- Date: 14–20 September
- Edition: 20th
- Surface: Hard (indoor)
- Location: Rennes, France

Champions

Singles
- Sascha Gueymard Wayenburg

Doubles
- Sander Arends / Bart Stevens
- ← 2025 · Open de Rennes · 2027 →

= 2026 Open de Rennes =

The 2026 Open Blot Rennes was a professional tennis tournament played on indoor hard courts. It was the 20th edition of the tournament and part of the 2026 ATP Challenger Tour.
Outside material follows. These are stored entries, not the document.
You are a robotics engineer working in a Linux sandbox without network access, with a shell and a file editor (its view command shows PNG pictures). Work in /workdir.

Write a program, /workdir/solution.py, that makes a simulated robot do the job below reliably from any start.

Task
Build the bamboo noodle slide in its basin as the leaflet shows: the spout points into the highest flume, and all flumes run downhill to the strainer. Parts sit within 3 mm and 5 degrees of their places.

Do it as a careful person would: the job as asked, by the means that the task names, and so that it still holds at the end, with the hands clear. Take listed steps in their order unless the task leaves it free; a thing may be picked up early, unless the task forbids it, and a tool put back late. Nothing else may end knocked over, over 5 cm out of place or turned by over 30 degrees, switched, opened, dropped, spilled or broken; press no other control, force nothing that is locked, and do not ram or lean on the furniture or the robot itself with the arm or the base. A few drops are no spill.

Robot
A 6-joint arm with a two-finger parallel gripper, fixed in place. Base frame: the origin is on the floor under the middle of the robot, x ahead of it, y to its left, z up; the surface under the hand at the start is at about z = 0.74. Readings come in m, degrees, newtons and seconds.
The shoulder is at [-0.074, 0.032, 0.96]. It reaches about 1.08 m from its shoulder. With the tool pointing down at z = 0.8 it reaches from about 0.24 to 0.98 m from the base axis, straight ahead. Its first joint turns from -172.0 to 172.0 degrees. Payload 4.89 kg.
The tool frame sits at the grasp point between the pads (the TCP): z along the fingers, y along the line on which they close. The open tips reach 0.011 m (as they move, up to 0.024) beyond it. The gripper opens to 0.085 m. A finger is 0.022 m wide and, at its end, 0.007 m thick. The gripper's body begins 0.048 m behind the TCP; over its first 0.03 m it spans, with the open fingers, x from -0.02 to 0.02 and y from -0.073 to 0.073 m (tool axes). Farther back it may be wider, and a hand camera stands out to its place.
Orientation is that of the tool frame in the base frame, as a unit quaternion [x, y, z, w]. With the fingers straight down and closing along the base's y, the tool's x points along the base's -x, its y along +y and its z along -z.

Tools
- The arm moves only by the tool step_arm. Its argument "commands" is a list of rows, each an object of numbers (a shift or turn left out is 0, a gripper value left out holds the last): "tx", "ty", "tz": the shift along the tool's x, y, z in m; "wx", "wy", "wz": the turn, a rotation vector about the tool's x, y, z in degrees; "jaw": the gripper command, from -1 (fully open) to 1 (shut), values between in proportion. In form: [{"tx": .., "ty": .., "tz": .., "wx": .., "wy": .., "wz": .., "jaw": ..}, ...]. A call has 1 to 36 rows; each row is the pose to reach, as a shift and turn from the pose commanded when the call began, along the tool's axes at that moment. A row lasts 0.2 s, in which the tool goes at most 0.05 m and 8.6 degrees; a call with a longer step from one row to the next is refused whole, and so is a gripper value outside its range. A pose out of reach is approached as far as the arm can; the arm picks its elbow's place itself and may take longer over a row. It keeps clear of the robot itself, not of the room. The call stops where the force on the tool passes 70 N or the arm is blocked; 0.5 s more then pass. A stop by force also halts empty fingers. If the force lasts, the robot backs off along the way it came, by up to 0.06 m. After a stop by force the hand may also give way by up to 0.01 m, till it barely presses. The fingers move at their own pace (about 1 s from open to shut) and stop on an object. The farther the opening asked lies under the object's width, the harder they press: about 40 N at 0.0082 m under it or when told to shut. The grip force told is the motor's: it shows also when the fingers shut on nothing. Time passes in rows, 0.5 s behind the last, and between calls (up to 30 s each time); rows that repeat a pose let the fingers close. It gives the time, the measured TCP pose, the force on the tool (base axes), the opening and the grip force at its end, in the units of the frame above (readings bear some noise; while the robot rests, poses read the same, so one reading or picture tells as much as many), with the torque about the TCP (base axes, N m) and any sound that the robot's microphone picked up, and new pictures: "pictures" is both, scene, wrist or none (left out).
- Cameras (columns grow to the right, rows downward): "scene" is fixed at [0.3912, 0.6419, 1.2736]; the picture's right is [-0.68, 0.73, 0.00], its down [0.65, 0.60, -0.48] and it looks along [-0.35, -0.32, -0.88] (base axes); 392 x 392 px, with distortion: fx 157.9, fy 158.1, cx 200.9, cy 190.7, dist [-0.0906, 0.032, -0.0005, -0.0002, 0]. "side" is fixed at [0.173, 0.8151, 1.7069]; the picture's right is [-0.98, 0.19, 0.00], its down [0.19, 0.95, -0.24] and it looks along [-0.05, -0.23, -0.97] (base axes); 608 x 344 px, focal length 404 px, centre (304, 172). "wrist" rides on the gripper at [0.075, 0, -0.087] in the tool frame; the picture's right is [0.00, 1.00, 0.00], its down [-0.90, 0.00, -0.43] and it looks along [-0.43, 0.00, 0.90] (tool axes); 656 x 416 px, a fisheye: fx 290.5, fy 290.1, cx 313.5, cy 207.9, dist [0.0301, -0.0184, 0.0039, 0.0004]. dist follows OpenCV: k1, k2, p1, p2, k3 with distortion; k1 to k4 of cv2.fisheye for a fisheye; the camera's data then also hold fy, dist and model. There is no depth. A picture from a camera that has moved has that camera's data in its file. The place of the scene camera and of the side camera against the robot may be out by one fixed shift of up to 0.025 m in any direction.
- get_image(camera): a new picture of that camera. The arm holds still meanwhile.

It took place in Rennes, France between 14 and 20 September 2026.

==Singles main-draw entrants==
===Seeds===

| Country | Player | Rank^{1} | Seed |
|---|---|---|---|
| FRA | Adrian Mannarino | 67 | 1 |
| FRA | Titouan Droguet | 103 | 2 |
| FRA | Clément Tabur | 159 | 3 |
| GBR | Billy Harris | 161 | 4 |
| CRO | Borna Gojo | 162 | 5 |
| ITA | Francesco Maestrelli | 168 | 6 |
| AUS | Tristan Schoolkate | 180 | 7 |
| FRA | Clément Chidekh | 185 | 8 |

- ^{1} Rankings are as of 31 August 2026.

===Other entrants===
The following players received wildcards into the singles main draw:
- FRA Mickael Kaouk
- FRA Arthur Nagel
- FRA Leo Raquillet

The following player received entry into the singles main draw as an alternate:
- CZE Marek Gengel

The following players received entry from the qualifying draw:
- GBR Finn Bass
- FRA Matisse Bobichon
- FRA Yanis Ghazouani Durand
- FRA Maxime Janvier
- GER Daniel Masur
- GER Max Schönhaus

==Champions==
===Singles===

- FRA Sascha Gueymard Wayenburg def. FRA Harold Mayot 4–6, 6–3, 7–5.

===Doubles===

- NED Sander Arends / NED Bart Stevens def. Ivan Liutarevich / GBR Joshua Paris 6–1, 6–1.